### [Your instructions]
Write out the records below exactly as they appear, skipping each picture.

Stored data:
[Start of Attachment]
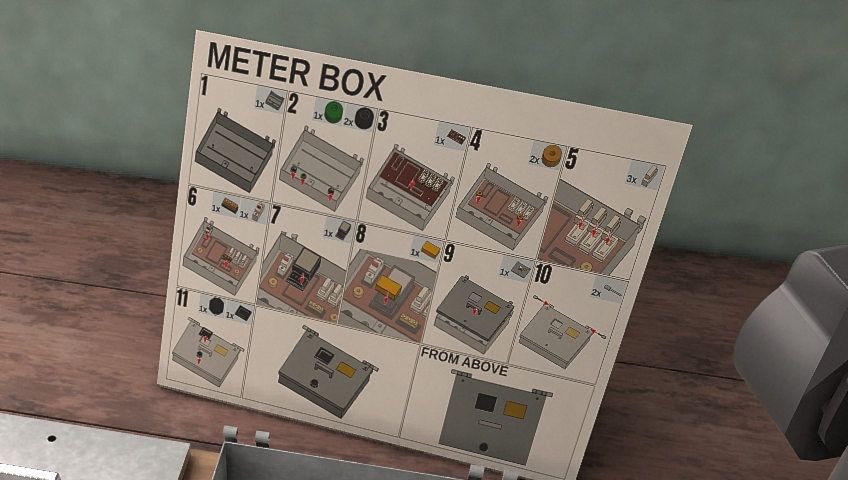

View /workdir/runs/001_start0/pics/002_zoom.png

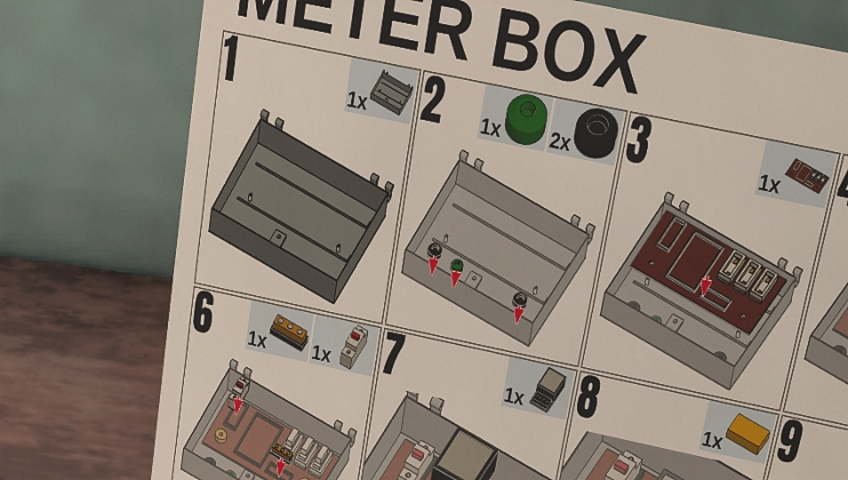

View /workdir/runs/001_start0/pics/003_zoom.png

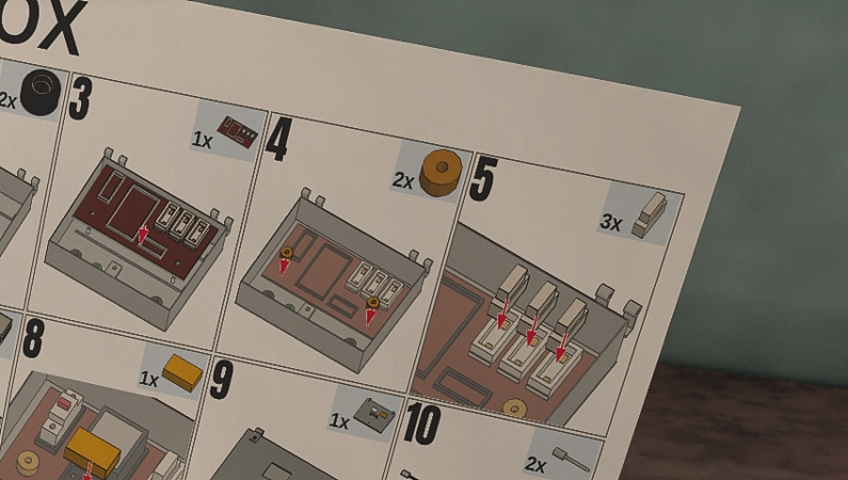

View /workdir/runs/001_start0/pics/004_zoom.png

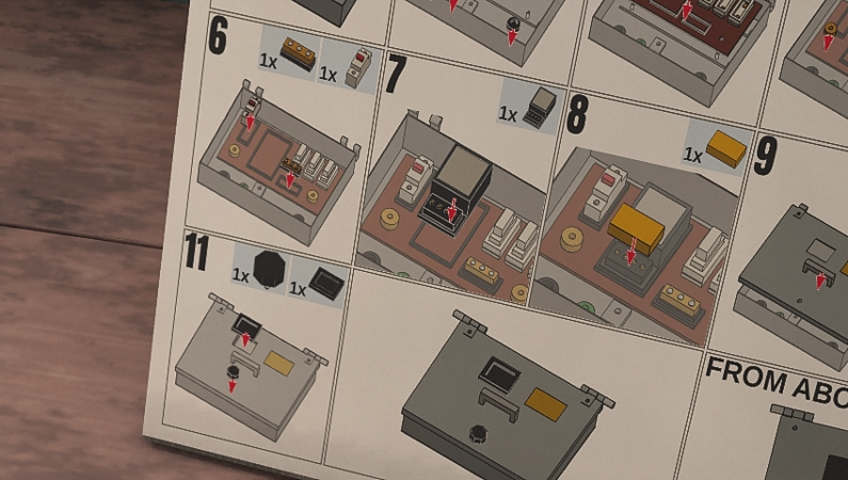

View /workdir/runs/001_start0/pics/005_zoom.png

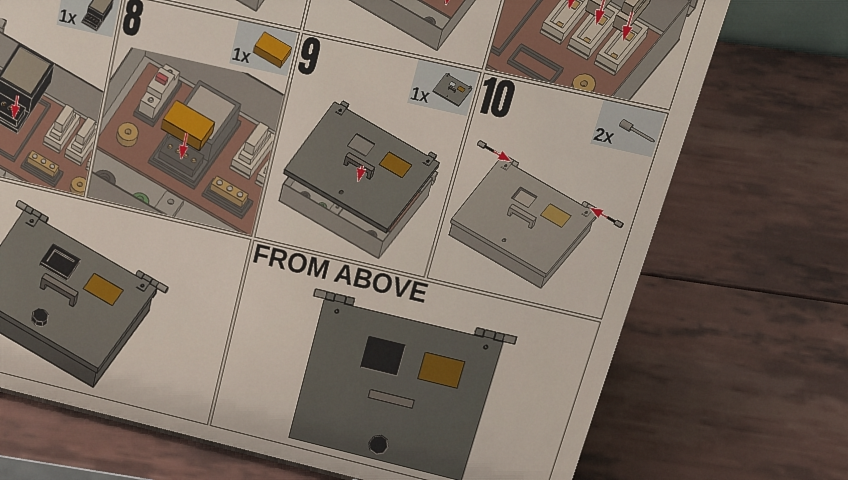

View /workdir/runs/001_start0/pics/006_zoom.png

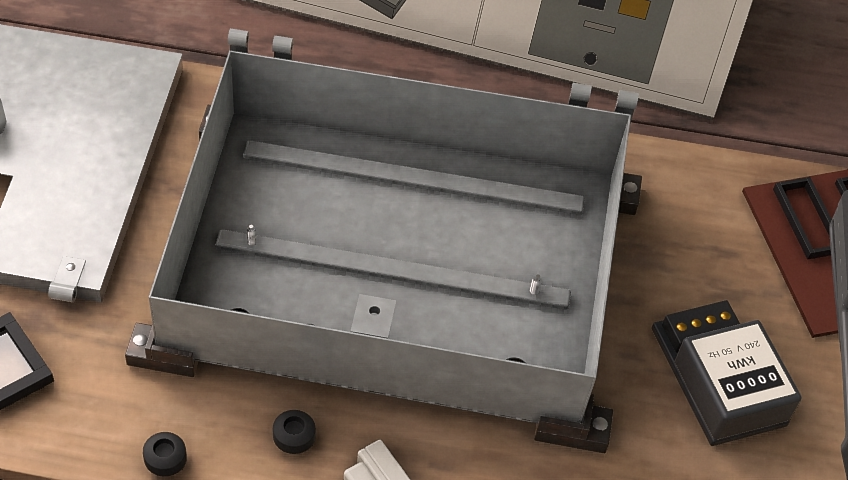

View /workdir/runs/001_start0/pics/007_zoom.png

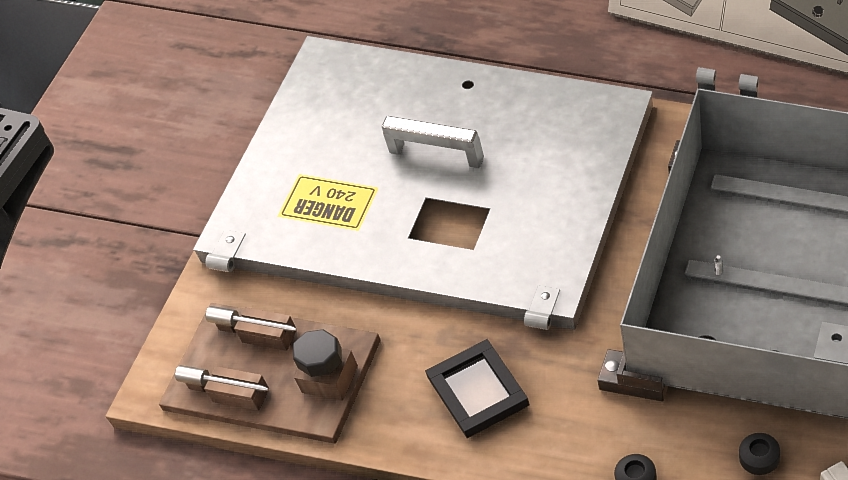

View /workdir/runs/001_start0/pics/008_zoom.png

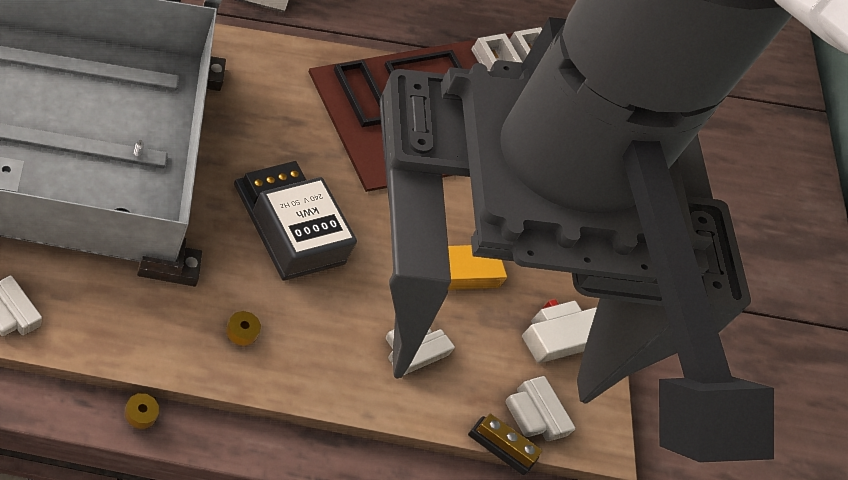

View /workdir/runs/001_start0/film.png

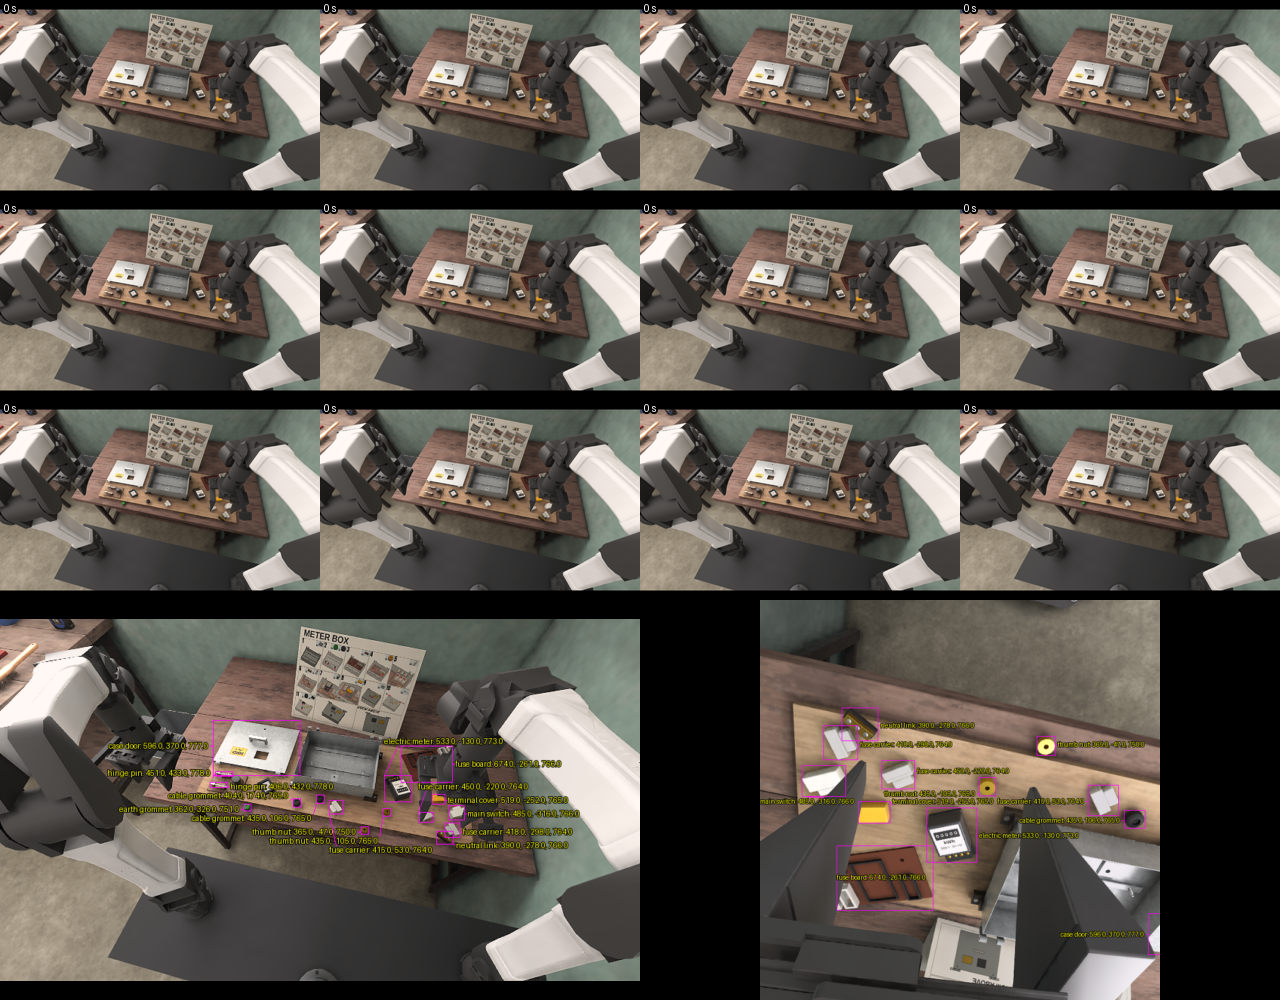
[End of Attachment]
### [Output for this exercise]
View /workdir/runs/001_start0/pics/002_zoom.png


View /workdir/runs/001_start0/pics/003_zoom.png


View /workdir/runs/001_start0/pics/004_zoom.png


View /workdir/runs/001_start0/pics/005_zoom.png


View /workdir/runs/001_start0/pics/006_zoom.png


View /workdir/runs/001_start0/pics/007_zoom.png


View /workdir/runs/001_start0/pics/008_zoom.png


View /workdir/runs/001_start0/film.png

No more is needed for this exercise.